LONDON (AP) – David Warner, a versatile British actor whose roles have ranged from Shakespearean tragedies to cult sci-fi classics, has died. He was 80.
Warner’s family said he died of cancer-related illnesses on Sunday at Denville Hall, a retirement home for entertainers in London.
Often cast as a villain, Warner has had roles in the 1971 psychological thriller Straw Dogs, the 1976 horror classic The Omen, the 1979 time-travel adventure Time After Time – he was Jack the Ripper – and the 1997 blockbuster Titanic ‘, where he played the villain’s valet, Spicer Lovejoy.
Educated at the Royal Academy of Dramatic Art in London, Warner became a young star of the Royal Shakespeare Company, playing roles such as King Henry VI. and King Richard II. His 1965 performance in the title role of Hamlet for the ensemble, directed by Peter Hall, was considered one of the best of his generation.
Gregor Doran, RSC artistic director emeritus, said Warner’s Hamlet, played as a troubled student, “seems to epitomize 1960s youth and capture the radical spirit of a turbulent age.”
Warner also starred in Hall’s 1968 film A Midsummer Night’s Dream, opposite Helen Mirren and Diana Rigg.
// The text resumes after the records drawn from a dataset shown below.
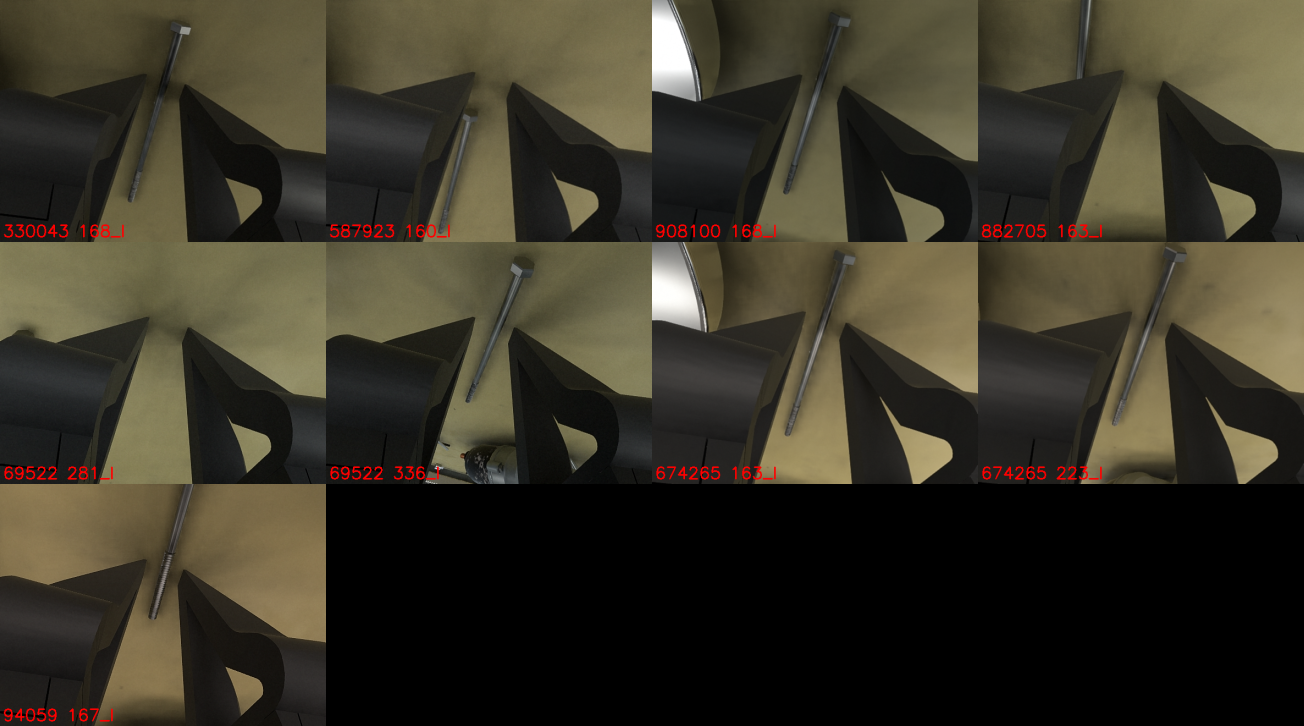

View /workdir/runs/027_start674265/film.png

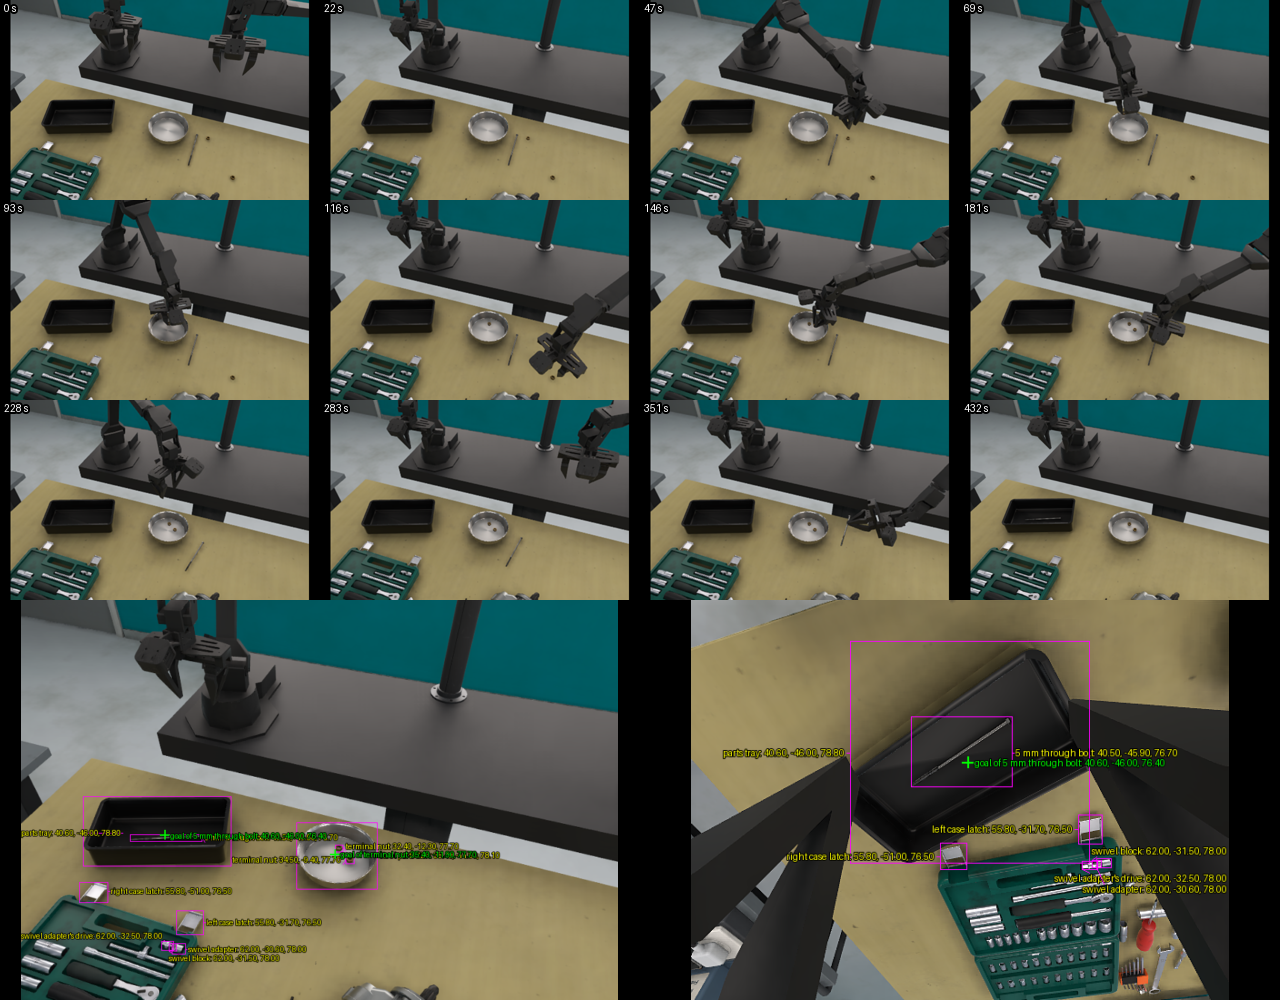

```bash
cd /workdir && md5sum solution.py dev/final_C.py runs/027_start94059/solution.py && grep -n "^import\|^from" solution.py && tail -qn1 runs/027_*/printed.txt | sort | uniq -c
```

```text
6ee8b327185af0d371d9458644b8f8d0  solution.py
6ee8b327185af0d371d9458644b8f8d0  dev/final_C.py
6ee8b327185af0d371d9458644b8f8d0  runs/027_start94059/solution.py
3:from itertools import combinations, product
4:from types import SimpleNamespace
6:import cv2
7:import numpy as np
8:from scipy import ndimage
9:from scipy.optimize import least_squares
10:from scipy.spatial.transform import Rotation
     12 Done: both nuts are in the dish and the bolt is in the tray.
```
Despite his acclaim as a stage actor, his chronic stage fright led Warner to prioritize film and television work for many years.
He was nominated for a British Academy Film Award for the title role in Karel Reisz’s Swinging London tragic comedy Morgan, released in 1966. He later won an Emmy for his role as Roman politician Pomponius Falco in the 1981 television miniseries “Masada.”
He had a successful film and television career in Britain and the United States and was loved by sci-fi fans for his roles in Terry Gilliam’s “Time Bandits”, the computer film “Tron” and Tim Burton’s remake of “Planet of the Apes”. and the “Star Trek” franchise, where he made several appearances in various roles.
Warner returned to theater in 2001 after nearly three decades to play Andrew Undershaft in a Broadway revival of George Bernard Shaw’s Major Barbara. In 2005 he starred in Shakespeare’s King Lear at the Chichester Festival Theater and returned to the RSC in 2007 to play Shakespeare’s comic buffoon Falstaff.
One of his last film roles was as retired naval officer Admiral Boom in Mary Poppins Returns, released in 2018.
Warner’s family said he will be “remembered as a kind, generous and compassionate man, partner and father whose legacy of exceptional work has touched the lives of so many over the years.”
“We are heartbroken,” said the family.
They said Warner is survived by his partner Lisa Bowerman, his son Luke, his daughter-in-law Sarah, “his good friend Jane Spencer Prior, his first wife Harriet Evans and his many gold dust friends.”